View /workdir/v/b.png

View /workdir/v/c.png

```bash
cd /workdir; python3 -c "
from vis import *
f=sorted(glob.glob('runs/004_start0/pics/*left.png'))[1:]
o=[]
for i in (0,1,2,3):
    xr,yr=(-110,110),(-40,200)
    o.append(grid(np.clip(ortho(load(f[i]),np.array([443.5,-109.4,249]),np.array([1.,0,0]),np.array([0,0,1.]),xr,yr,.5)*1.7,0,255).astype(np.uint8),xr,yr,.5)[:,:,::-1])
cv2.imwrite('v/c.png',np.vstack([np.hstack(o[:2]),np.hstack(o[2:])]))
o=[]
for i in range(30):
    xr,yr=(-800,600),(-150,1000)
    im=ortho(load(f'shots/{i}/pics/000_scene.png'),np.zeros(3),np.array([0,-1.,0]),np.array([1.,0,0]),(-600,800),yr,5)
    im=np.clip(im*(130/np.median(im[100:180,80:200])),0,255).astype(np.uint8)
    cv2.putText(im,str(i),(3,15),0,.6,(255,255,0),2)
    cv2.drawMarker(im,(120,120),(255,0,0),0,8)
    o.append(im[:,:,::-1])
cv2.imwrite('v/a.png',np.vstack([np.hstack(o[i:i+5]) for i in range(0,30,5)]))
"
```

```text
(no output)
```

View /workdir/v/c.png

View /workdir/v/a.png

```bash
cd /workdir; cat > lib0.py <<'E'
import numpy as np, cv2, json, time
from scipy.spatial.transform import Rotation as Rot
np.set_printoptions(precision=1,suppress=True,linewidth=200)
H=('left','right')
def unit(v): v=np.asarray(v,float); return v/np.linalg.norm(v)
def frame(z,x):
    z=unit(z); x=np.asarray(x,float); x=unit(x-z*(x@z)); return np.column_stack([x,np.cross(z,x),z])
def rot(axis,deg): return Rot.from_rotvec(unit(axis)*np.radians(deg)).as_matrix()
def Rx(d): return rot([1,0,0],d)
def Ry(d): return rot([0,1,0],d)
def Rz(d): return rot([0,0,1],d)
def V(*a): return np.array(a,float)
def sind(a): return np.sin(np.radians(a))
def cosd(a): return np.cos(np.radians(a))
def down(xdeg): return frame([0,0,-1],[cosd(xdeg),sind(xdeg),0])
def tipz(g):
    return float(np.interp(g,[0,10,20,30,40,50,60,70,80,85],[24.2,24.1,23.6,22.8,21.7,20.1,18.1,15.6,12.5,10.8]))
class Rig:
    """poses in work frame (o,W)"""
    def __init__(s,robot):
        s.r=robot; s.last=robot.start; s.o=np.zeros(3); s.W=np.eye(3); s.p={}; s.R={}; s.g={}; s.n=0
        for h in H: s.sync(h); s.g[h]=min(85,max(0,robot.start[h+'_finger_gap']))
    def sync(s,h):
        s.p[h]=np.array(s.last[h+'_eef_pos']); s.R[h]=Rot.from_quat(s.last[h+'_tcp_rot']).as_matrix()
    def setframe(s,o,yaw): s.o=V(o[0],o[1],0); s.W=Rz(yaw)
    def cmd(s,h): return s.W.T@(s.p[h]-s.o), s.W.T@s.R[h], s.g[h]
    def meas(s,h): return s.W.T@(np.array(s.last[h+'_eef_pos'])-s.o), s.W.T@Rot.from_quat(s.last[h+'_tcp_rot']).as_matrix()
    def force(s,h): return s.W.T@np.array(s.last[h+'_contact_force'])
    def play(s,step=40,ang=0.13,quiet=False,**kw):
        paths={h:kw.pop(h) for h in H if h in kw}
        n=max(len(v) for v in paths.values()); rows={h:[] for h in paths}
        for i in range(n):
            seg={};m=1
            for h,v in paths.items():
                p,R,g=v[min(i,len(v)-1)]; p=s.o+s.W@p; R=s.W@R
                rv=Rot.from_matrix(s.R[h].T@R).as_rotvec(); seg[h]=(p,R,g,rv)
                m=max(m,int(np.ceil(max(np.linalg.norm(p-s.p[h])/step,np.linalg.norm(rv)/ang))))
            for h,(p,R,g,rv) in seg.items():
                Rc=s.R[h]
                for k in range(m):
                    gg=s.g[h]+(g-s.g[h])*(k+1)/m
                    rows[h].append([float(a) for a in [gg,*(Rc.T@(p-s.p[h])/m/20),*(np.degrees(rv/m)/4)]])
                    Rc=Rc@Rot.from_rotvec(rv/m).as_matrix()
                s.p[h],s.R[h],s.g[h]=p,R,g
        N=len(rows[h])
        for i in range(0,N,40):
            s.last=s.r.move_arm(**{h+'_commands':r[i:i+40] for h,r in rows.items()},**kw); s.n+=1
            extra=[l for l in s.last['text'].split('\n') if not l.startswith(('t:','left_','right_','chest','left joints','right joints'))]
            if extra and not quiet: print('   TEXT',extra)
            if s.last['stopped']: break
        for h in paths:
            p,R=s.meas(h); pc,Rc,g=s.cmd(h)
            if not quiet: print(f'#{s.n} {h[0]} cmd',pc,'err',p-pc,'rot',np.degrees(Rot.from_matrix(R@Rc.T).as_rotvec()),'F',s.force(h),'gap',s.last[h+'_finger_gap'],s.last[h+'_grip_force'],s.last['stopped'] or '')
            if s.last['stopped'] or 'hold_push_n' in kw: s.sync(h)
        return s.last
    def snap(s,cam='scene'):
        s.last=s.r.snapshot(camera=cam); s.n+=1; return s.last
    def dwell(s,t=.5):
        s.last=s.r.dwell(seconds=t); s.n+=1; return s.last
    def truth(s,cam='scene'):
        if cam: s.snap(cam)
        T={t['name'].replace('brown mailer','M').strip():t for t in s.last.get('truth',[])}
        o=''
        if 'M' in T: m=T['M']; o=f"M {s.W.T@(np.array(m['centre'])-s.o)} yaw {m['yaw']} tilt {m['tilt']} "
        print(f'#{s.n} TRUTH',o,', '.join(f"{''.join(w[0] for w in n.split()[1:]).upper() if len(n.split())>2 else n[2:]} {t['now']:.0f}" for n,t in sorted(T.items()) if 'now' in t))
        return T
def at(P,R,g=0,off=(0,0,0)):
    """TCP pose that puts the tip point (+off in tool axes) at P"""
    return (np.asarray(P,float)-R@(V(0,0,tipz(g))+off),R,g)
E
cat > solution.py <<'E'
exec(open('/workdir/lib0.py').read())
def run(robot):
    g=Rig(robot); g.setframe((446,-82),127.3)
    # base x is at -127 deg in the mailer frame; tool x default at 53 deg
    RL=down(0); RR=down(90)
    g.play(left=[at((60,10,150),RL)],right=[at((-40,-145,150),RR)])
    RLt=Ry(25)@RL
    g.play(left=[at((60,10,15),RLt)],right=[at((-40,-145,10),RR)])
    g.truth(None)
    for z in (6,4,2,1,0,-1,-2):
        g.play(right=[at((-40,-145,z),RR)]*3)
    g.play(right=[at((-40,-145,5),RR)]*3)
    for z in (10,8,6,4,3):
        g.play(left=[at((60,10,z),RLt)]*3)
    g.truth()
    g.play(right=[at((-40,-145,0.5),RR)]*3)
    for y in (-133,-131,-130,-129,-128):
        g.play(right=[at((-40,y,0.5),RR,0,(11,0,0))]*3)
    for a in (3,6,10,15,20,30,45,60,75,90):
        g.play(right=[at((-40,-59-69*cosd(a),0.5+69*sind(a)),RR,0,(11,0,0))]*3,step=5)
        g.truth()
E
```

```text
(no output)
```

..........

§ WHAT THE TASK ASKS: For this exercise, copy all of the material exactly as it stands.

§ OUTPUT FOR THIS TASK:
View /workdir/v/b.png

View /workdir/v/c.png

```bash
cd /workdir; python3 -c "
from vis import *
f=sorted(glob.glob('runs/004_start0/pics/*left.png'))[1:]
o=[]
for i in (0,1,2,3):
    xr,yr=(-110,110),(-40,200)
    o.append(grid(np.clip(ortho(load(f[i]),np.array([443.5,-109.4,249]),np.array([1.,0,0]),np.array([0,0,1.]),xr,yr,.5)*1.7,0,255).astype(np.uint8),xr,yr,.5)[:,:,::-1])
cv2.imwrite('v/c.png',np.vstack([np.hstack(o[:2]),np.hstack(o[2:])]))
o=[]
for i in range(30):
    xr,yr=(-800,600),(-150,1000)
    im=ortho(load(f'shots/{i}/pics/000_scene.png'),np.zeros(3),np.array([0,-1.,0]),np.array([1.,0,0]),(-600,800),yr,5)
    im=np.clip(im*(130/np.median(im[100:180,80:200])),0,255).astype(np.uint8)
    cv2.putText(im,str(i),(3,15),0,.6,(255,255,0),2)
    cv2.drawMarker(im,(120,120),(255,0,0),0,8)
    o.append(im[:,:,::-1])
cv2.imwrite('v/a.png',np.vstack([np.hstack(o[i:i+5]) for i in range(0,30,5)]))
"
```

```text
(no output)
```

View /workdir/v/c.png

View /workdir/v/a.png

```bash
cd /workdir; cat > lib0.py <<'E'
import numpy as np, cv2, json, time
from scipy.spatial.transform import Rotation as Rot
np.set_printoptions(precision=1,suppress=True,linewidth=200)
H=('left','right')
def unit(v): v=np.asarray(v,float); return v/np.linalg.norm(v)
def frame(z,x):
    z=unit(z); x=np.asarray(x,float); x=unit(x-z*(x@z)); return np.column_stack([x,np.cross(z,x),z])
def rot(axis,deg): return Rot.from_rotvec(unit(axis)*np.radians(deg)).as_matrix()
def Rx(d): return rot([1,0,0],d)
def Ry(d): return rot([0,1,0],d)
def Rz(d): return rot([0,0,1],d)
def V(*a): return np.array(a,float)
def sind(a): return np.sin(np.radians(a))
def cosd(a): return np.cos(np.radians(a))
def down(xdeg): return frame([0,0,-1],[cosd(xdeg),sind(xdeg),0])
def tipz(g):
    return float(np.interp(g,[0,10,20,30,40,50,60,70,80,85],[24.2,24.1,23.6,22.8,21.7,20.1,18.1,15.6,12.5,10.8]))
class Rig:
    """poses in work frame (o,W)"""
    def __init__(s,robot):
        s.r=robot; s.last=robot.start; s.o=np.zeros(3); s.W=np.eye(3); s.p={}; s.R={}; s.g={}; s.n=0
        for h in H: s.sync(h); s.g[h]=min(85,max(0,robot.start[h+'_finger_gap']))
    def sync(s,h):
        s.p[h]=np.array(s.last[h+'_eef_pos']); s.R[h]=Rot.from_quat(s.last[h+'_tcp_rot']).as_matrix()
    def setframe(s,o,yaw): s.o=V(o[0],o[1],0); s.W=Rz(yaw)
    def cmd(s,h): return s.W.T@(s.p[h]-s.o), s.W.T@s.R[h], s.g[h]
    def meas(s,h): return s.W.T@(np.array(s.last[h+'_eef_pos'])-s.o), s.W.T@Rot.from_quat(s.last[h+'_tcp_rot']).as_matrix()
    def force(s,h): return s.W.T@np.array(s.last[h+'_contact_force'])
    def play(s,step=40,ang=0.13,quiet=False,**kw):
        paths={h:kw.pop(h) for h in H if h in kw}
        n=max(len(v) for v in paths.values()); rows={h:[] for h in paths}
        for i in range(n):
            seg={};m=1
            for h,v in paths.items():
                p,R,g=v[min(i,len(v)-1)]; p=s.o+s.W@p; R=s.W@R
                rv=Rot.from_matrix(s.R[h].T@R).as_rotvec(); seg[h]=(p,R,g,rv)
                m=max(m,int(np.ceil(max(np.linalg.norm(p-s.p[h])/step,np.linalg.norm(rv)/ang))))
            for h,(p,R,g,rv) in seg.items():
                Rc=s.R[h]
                for k in range(m):
                    gg=s.g[h]+(g-s.g[h])*(k+1)/m
                    rows[h].append([float(a) for a in [gg,*(Rc.T@(p-s.p[h])/m/20),*(np.degrees(rv/m)/4)]])
                    Rc=Rc@Rot.from_rotvec(rv/m).as_matrix()
                s.p[h],s.R[h],s.g[h]=p,R,g
        N=len(rows[h])
        for i in range(0,N,40):
            s.last=s.r.move_arm(**{h+'_commands':r[i:i+40] for h,r in rows.items()},**kw); s.n+=1
            extra=[l for l in s.last['text'].split('\n') if not l.startswith(('t:','left_','right_','chest','left joints','right joints'))]
            if extra and not quiet: print('   TEXT',extra)
            if s.last['stopped']: break
        for h in paths:
            p,R=s.meas(h); pc,Rc,g=s.cmd(h)
            if not quiet: print(f'#{s.n} {h[0]} cmd',pc,'err',p-pc,'rot',np.degrees(Rot.from_matrix(R@Rc.T).as_rotvec()),'F',s.force(h),'gap',s.last[h+'_finger_gap'],s.last[h+'_grip_force'],s.last['stopped'] or '')
            if s.last['stopped'] or 'hold_push_n' in kw: s.sync(h)
        return s.last
    def snap(s,cam='scene'):
        s.last=s.r.snapshot(camera=cam); s.n+=1; return s.last
    def dwell(s,t=.5):
        s.last=s.r.dwell(seconds=t); s.n+=1; return s.last
    def truth(s,cam='scene'):
        if cam: s.snap(cam)
        T={t['name'].replace('brown mailer','M').strip():t for t in s.last.get('truth',[])}
        o=''
        if 'M' in T: m=T['M']; o=f"M {s.W.T@(np.array(m['centre'])-s.o)} yaw {m['yaw']} tilt {m['tilt']} "
        print(f'#{s.n} TRUTH',o,', '.join(f"{''.join(w[0] for w in n.split()[1:]).upper() if len(n.split())>2 else n[2:]} {t['now']:.0f}" for n,t in sorted(T.items()) if 'now' in t))
        return T
def at(P,R,g=0,off=(0,0,0)):
    """TCP pose that puts the tip point (+off in tool axes) at P"""
    return (np.asarray(P,float)-R@(V(0,0,tipz(g))+off),R,g)
E
cat > solution.py <<'E'
exec(open('/workdir/lib0.py').read())
def run(robot):
    g=Rig(robot); g.setframe((446,-82),127.3)
    # base x is at -127 deg in the mailer frame; tool x default at 53 deg
    RL=down(0); RR=down(90)
    g.play(left=[at((60,10,150),RL)],right=[at((-40,-145,150),RR)])
    RLt=Ry(25)@RL
    g.play(left=[at((60,10,15),RLt)],right=[at((-40,-145,10),RR)])
    g.truth(None)
    for z in (6,4,2,1,0,-1,-2):
        g.play(right=[at((-40,-145,z),RR)]*3)
    g.play(right=[at((-40,-145,5),RR)]*3)
    for z in (10,8,6,4,3):
        g.play(left=[at((60,10,z),RLt)]*3)
    g.truth()
    g.play(right=[at((-40,-145,0.5),RR)]*3)
    for y in (-133,-131,-130,-129,-128):
        g.play(right=[at((-40,y,0.5),RR,0,(11,0,0))]*3)
    for a in (3,6,10,15,20,30,45,60,75,90):
        g.play(right=[at((-40,-59-69*cosd(a),0.5+69*sind(a)),RR,0,(11,0,0))]*3,step=5)
        g.truth()
E
```

```text
(no output)
```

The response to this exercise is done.